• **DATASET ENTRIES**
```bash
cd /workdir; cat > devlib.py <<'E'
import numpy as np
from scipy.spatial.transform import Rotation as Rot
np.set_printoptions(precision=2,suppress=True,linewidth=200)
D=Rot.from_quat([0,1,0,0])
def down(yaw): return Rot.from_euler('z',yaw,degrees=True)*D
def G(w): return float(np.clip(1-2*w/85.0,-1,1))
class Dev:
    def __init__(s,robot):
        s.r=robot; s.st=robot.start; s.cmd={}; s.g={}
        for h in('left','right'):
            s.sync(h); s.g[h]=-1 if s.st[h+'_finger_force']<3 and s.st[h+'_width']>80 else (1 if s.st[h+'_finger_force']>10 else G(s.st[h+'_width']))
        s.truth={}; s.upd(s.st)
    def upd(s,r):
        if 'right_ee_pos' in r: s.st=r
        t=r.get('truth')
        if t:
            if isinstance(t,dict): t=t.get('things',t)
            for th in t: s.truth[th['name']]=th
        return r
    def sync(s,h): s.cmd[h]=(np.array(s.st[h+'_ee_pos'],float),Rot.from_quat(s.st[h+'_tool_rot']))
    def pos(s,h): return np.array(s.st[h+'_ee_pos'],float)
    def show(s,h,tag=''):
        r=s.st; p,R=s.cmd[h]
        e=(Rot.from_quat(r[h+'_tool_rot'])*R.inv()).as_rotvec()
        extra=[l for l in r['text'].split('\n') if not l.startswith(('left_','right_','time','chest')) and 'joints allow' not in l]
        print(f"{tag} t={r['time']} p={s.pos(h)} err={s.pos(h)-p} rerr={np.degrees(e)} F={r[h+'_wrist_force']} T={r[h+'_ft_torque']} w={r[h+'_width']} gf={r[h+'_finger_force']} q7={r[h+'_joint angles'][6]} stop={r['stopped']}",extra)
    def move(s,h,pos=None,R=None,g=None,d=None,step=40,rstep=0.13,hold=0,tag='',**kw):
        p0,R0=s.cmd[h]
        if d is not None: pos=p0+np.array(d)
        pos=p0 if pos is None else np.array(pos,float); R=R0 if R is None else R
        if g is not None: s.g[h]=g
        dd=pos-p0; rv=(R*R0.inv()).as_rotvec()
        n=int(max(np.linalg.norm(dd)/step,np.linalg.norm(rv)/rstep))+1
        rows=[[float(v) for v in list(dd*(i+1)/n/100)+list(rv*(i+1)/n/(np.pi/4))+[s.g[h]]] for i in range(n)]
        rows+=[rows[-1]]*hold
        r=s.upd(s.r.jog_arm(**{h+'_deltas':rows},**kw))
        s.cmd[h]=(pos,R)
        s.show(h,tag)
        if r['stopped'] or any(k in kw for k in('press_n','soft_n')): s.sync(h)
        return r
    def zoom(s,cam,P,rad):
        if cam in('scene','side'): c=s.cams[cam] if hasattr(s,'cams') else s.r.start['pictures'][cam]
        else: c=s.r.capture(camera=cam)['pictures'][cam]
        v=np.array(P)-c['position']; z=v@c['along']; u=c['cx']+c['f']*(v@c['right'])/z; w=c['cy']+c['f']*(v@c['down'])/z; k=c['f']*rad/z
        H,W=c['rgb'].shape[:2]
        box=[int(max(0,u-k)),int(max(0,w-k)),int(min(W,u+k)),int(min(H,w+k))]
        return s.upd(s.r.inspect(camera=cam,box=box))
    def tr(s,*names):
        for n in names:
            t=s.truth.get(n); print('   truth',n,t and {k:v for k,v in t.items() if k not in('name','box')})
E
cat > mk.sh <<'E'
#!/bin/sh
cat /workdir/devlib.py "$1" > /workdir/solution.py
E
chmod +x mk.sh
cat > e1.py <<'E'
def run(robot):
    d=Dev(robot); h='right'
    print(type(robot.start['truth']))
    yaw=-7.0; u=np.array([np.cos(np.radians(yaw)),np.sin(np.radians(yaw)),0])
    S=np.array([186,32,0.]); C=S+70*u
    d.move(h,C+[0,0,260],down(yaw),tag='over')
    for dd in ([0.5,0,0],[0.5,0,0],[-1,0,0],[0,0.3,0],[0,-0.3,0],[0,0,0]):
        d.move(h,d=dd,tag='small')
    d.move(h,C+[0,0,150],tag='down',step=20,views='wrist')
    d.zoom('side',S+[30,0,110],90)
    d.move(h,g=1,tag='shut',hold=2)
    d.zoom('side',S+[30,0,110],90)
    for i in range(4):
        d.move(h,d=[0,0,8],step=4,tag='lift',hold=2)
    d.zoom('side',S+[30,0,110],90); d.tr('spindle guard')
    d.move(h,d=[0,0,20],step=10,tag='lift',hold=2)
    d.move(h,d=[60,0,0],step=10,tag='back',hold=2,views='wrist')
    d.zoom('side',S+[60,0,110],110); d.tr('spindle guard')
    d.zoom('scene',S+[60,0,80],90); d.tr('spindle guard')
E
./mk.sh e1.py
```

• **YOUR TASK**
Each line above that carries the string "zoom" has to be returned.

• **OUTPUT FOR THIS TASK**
    def zoom(s,cam,P,rad):
    d.zoom('side',S+[30,0,110],90)
    d.zoom('side',S+[30,0,110],90)
    d.zoom('side',S+[30,0,110],90); d.tr('spindle guard')
    d.zoom('side',S+[60,0,110],110); d.tr('spindle guard')
    d.zoom('scene',S+[60,0,80],90); d.tr('spindle guard')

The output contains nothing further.